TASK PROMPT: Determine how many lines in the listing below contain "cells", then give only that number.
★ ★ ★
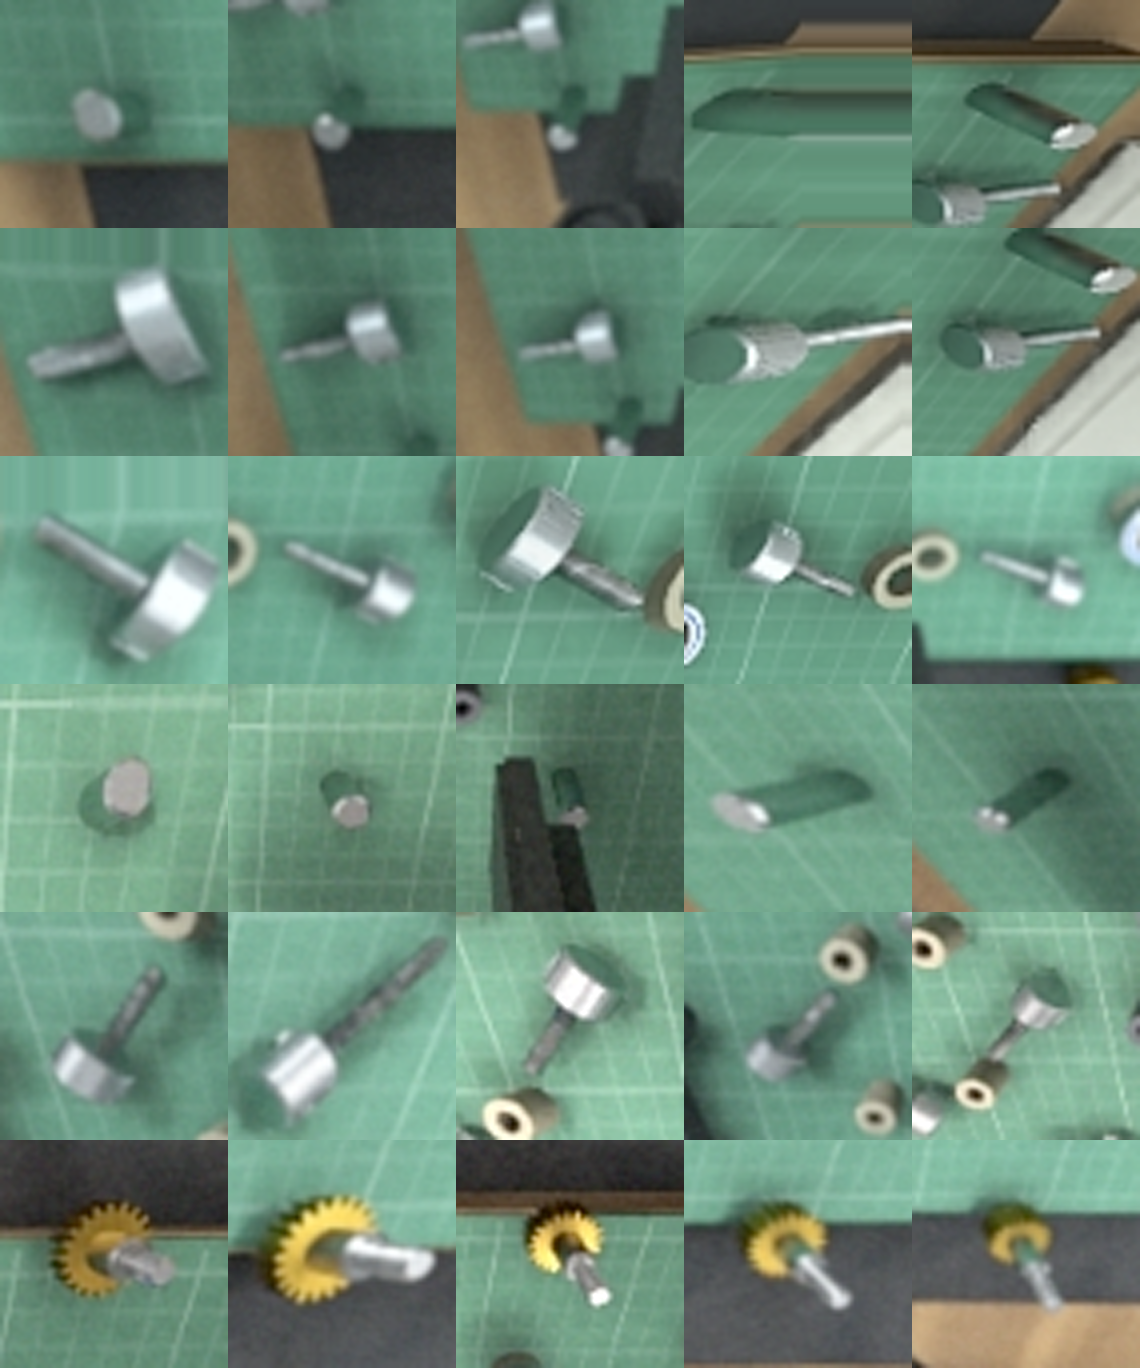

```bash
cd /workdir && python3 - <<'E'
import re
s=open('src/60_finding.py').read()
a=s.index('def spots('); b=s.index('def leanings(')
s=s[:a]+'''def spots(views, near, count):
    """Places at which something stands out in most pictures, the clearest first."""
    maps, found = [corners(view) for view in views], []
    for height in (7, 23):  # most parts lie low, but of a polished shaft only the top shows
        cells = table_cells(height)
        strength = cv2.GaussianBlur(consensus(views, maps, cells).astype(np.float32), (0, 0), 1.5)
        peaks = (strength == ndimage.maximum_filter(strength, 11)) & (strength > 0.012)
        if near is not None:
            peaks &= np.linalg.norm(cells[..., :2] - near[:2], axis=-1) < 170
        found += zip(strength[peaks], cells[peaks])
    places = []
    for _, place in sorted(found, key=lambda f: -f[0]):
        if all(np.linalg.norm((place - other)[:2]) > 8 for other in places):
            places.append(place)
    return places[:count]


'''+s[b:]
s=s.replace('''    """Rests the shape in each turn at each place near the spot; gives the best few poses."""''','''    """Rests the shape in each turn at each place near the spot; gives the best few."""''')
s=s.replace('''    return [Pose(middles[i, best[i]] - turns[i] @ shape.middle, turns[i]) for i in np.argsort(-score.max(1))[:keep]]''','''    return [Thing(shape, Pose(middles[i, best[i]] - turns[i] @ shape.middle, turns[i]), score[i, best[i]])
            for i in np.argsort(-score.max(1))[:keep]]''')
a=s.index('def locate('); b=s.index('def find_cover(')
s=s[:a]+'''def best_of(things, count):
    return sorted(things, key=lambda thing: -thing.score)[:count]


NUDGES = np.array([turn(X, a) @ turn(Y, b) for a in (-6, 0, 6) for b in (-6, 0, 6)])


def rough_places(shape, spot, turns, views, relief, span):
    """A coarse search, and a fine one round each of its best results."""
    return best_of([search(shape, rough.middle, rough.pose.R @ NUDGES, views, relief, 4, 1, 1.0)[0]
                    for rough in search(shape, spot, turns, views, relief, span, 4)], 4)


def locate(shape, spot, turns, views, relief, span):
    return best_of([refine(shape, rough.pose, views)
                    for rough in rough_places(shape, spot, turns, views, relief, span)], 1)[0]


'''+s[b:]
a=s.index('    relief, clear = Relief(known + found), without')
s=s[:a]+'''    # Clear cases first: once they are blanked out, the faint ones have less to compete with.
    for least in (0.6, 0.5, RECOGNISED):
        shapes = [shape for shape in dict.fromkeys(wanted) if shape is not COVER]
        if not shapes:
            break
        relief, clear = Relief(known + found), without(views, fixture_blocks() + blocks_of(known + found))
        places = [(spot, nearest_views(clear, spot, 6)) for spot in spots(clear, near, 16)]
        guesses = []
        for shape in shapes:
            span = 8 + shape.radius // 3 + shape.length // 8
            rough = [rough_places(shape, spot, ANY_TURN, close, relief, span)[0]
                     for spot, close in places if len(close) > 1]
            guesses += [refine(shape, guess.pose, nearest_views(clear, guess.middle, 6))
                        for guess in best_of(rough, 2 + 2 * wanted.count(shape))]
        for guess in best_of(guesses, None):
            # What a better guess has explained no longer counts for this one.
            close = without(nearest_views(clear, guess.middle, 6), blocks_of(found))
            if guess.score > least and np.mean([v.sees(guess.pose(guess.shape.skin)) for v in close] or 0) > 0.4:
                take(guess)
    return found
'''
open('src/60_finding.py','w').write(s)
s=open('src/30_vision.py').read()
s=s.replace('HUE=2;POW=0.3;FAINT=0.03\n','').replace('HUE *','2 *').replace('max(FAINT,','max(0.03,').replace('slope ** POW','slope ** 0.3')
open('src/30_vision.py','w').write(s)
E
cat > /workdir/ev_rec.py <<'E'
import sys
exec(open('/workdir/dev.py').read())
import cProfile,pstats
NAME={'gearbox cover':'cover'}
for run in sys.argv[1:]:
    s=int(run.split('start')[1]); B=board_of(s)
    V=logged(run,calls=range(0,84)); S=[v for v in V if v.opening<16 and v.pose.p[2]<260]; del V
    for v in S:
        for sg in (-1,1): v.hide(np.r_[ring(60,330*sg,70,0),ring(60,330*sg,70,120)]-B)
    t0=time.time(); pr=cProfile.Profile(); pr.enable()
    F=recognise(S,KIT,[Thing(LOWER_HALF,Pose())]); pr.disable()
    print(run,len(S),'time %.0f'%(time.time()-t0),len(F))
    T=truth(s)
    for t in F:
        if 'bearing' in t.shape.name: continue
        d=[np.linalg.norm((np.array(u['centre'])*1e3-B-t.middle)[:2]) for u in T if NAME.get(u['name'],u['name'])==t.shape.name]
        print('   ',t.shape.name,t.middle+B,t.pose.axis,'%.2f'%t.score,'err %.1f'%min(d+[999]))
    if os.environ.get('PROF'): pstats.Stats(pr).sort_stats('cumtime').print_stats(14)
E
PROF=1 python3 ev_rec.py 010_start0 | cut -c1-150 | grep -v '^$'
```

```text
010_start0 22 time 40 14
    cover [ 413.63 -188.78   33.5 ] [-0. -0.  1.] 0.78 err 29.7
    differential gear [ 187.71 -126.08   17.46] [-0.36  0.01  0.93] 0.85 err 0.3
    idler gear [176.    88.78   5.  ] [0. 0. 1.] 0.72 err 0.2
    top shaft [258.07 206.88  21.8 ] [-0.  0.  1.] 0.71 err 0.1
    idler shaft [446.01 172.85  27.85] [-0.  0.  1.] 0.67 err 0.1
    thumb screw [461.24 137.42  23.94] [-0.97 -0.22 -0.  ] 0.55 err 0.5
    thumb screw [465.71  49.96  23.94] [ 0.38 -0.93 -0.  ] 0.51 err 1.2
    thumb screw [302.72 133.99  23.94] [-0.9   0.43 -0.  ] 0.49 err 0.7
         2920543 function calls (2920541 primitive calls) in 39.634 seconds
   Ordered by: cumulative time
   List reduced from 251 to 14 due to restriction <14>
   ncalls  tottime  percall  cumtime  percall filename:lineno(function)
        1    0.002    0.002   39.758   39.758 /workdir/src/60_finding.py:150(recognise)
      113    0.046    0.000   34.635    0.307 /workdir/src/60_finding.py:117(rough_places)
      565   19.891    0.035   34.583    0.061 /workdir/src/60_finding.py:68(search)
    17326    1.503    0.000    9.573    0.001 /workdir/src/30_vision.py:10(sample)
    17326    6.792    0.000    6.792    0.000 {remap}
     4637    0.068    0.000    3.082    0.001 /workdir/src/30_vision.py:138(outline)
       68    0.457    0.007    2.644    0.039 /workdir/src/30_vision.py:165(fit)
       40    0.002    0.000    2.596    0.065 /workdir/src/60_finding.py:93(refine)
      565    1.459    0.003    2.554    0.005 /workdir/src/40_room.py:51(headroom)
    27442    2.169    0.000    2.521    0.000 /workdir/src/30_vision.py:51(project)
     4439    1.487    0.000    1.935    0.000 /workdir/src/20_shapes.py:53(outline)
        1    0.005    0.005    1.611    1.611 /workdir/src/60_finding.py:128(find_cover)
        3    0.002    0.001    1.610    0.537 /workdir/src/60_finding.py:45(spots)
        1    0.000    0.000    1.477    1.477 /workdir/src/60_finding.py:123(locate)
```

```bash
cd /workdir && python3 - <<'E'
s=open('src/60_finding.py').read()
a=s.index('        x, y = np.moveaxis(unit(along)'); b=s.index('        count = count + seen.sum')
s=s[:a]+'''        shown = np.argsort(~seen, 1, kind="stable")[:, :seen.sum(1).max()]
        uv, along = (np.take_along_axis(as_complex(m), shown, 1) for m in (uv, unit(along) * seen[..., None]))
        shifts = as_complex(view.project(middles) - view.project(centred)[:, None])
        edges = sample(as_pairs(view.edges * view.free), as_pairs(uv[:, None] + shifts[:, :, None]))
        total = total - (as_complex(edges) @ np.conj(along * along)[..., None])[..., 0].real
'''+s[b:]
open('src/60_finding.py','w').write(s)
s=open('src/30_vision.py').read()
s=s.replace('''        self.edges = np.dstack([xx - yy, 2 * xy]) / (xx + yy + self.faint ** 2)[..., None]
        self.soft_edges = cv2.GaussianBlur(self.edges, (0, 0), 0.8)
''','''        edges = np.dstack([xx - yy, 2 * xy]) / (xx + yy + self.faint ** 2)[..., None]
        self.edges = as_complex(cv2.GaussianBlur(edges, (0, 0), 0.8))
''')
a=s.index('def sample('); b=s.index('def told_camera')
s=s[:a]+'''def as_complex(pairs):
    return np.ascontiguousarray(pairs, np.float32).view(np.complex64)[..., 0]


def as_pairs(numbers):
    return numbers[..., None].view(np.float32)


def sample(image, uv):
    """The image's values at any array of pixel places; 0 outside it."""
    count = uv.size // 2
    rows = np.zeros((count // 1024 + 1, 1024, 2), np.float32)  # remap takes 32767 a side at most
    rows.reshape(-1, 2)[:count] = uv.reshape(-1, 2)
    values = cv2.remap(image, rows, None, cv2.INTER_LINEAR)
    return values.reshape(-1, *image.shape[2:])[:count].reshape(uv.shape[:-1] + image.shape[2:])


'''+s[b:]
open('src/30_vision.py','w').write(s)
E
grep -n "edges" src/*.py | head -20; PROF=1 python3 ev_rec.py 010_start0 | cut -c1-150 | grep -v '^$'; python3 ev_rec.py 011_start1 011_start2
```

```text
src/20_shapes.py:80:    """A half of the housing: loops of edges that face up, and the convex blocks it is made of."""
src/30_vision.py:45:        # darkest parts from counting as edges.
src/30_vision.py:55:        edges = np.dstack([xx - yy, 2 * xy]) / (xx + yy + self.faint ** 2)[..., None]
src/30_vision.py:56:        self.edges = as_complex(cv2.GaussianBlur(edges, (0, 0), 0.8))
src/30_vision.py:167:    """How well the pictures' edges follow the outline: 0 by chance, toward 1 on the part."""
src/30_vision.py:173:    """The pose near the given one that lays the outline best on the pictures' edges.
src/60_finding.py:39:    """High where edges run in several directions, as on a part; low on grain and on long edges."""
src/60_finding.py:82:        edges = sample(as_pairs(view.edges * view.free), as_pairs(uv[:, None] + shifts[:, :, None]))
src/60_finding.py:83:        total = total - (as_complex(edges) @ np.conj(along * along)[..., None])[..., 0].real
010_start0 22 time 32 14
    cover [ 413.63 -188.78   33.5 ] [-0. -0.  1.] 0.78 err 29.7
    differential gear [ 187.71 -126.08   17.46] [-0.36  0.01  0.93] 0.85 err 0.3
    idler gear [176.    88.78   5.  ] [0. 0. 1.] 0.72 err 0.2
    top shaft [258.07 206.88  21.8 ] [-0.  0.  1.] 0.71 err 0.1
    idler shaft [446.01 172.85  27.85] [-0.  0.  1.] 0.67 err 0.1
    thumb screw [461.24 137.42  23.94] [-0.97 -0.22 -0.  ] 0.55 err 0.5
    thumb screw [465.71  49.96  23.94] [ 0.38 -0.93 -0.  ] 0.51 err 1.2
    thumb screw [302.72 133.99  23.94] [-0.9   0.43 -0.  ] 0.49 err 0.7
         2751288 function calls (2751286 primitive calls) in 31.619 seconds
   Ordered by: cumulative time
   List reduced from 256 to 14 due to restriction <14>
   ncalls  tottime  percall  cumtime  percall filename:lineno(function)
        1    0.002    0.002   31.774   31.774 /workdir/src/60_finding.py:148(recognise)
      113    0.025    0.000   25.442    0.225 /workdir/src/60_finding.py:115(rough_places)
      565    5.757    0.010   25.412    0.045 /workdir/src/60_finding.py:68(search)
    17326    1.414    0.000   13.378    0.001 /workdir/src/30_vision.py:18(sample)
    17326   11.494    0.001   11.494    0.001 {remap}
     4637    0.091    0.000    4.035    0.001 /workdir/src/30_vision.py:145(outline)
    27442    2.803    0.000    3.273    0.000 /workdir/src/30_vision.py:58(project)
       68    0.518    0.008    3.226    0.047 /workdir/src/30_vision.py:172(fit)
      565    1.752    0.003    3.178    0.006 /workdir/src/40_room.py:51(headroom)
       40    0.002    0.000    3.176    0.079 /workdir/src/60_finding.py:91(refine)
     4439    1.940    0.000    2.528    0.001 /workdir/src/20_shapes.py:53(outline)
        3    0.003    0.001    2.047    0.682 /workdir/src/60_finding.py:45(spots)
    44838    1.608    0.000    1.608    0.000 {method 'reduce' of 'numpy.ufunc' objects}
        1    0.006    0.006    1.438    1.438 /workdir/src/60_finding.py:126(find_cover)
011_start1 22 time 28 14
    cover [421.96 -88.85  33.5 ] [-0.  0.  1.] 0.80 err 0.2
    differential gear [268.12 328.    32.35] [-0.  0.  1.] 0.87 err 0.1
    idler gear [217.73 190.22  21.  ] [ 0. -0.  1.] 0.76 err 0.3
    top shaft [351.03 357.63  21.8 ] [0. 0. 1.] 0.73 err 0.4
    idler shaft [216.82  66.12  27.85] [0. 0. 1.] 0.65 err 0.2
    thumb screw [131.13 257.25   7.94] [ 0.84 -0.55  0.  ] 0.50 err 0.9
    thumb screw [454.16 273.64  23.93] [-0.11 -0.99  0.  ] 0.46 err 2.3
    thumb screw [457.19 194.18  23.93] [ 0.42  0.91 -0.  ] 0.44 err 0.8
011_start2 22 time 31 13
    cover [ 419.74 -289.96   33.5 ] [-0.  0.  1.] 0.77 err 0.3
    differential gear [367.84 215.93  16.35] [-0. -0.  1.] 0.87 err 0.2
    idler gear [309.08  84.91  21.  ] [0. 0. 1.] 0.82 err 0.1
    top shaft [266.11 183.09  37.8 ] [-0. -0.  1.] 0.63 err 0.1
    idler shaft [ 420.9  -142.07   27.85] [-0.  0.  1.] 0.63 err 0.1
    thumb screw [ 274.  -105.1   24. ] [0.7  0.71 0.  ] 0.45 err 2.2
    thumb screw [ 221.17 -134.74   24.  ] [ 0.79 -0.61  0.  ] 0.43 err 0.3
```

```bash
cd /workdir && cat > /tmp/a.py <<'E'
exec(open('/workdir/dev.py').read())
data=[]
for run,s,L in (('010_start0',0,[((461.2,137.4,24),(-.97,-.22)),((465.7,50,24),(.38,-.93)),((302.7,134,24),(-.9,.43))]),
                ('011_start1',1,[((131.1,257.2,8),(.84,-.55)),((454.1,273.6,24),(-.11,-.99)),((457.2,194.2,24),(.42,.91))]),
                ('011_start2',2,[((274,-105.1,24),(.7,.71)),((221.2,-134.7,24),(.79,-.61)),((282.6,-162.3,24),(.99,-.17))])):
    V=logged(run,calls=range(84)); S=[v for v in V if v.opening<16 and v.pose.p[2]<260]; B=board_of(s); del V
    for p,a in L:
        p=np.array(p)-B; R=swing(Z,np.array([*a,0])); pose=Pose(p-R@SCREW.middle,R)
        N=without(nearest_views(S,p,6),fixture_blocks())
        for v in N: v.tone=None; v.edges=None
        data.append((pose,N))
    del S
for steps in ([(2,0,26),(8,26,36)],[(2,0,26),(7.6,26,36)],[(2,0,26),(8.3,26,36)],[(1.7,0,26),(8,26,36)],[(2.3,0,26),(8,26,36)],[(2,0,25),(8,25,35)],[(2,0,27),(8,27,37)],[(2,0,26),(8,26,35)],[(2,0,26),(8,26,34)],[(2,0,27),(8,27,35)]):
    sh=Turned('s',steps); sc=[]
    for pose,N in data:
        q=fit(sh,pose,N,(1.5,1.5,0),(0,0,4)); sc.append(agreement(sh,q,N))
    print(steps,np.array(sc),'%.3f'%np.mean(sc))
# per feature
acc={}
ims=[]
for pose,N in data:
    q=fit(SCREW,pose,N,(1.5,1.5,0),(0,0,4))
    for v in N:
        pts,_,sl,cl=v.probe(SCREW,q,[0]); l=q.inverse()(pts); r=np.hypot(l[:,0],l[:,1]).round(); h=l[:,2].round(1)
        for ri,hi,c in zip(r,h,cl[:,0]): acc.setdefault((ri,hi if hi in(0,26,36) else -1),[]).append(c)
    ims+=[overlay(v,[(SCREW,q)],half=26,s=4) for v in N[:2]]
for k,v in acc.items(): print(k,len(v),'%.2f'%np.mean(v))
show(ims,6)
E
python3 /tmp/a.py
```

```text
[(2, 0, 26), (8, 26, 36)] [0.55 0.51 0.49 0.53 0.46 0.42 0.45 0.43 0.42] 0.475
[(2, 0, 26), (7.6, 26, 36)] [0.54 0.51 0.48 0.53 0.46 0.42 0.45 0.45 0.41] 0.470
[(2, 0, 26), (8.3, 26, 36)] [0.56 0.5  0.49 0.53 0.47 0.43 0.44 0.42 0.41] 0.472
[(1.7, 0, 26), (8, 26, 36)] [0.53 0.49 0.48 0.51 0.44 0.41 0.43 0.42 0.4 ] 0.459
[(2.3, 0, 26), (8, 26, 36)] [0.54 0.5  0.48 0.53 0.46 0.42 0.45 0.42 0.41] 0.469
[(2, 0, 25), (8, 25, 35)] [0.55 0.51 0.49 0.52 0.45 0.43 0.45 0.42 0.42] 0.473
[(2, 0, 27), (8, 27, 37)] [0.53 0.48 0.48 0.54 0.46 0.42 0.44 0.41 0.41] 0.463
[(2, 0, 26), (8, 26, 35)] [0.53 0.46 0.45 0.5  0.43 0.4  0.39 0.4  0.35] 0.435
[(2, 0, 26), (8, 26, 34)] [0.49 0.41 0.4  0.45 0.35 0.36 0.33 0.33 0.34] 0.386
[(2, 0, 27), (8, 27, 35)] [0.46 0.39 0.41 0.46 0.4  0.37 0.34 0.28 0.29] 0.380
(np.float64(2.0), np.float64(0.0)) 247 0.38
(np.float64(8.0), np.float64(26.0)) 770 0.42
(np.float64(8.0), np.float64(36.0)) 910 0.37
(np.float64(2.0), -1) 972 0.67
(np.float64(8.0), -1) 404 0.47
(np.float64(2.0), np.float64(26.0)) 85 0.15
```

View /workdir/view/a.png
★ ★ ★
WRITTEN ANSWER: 4